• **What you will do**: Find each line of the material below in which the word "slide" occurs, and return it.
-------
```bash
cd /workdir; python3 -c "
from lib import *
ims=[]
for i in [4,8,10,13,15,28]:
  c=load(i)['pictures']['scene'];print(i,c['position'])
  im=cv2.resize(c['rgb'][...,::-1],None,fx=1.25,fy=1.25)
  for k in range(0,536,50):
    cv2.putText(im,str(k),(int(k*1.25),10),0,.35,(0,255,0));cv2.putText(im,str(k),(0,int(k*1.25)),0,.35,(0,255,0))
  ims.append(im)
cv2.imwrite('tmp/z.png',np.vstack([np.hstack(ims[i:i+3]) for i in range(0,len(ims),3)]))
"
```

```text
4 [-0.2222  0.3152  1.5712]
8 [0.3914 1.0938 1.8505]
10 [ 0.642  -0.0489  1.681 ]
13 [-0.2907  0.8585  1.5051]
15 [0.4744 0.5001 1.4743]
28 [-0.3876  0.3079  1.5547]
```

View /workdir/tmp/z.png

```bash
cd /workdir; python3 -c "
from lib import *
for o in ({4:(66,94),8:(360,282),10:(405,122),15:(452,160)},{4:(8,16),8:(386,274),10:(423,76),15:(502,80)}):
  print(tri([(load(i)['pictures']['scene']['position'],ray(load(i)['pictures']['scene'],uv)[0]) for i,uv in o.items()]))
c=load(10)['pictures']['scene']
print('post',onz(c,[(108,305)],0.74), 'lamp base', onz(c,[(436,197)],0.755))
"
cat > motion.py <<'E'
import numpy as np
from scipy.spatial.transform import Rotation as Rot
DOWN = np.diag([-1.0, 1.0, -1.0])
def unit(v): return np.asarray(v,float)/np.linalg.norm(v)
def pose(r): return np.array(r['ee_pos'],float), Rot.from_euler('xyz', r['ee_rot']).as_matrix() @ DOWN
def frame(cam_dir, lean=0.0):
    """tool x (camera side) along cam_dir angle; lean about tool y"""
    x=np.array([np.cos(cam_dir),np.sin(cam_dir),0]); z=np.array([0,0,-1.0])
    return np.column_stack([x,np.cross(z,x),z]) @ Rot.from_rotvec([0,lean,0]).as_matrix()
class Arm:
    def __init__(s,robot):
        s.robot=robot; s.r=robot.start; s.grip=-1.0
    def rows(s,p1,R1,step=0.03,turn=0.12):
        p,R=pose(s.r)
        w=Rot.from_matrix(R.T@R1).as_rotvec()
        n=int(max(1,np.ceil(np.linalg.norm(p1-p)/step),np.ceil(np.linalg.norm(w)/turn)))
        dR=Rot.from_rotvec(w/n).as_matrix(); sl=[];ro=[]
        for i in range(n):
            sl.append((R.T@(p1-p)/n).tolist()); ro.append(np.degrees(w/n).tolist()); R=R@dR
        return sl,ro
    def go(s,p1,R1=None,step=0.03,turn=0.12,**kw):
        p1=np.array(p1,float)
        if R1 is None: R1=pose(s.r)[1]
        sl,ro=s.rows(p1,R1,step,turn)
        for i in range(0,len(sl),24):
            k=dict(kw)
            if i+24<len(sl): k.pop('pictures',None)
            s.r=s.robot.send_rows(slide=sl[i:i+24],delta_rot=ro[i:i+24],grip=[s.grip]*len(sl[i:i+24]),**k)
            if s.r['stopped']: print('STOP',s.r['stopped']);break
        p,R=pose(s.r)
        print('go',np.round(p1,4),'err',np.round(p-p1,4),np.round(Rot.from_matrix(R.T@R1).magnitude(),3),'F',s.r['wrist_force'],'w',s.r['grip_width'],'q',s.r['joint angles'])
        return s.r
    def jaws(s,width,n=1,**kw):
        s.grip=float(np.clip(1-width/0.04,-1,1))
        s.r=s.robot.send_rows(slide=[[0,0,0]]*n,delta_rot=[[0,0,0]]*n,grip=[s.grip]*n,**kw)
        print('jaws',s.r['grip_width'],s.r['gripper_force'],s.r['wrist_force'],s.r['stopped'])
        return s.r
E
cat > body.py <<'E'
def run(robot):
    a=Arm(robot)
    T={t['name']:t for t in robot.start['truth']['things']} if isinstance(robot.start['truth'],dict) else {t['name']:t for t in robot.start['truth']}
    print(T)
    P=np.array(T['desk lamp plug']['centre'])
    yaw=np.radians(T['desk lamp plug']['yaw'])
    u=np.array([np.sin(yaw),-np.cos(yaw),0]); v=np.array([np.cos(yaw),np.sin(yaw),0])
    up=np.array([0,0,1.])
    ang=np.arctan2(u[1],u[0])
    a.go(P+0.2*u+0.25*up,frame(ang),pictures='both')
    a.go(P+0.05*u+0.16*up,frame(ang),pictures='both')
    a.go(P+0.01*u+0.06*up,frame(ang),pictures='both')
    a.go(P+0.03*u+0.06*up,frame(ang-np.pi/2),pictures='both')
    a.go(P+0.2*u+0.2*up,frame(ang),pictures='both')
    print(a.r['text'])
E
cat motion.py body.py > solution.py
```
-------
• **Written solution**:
            s.r=s.robot.send_rows(slide=sl[i:i+24],delta_rot=ro[i:i+24],grip=[s.grip]*len(sl[i:i+24]),**k)
        s.r=s.robot.send_rows(slide=[[0,0,0]]*n,delta_rot=[[0,0,0]]*n,grip=[s.grip]*n,**kw)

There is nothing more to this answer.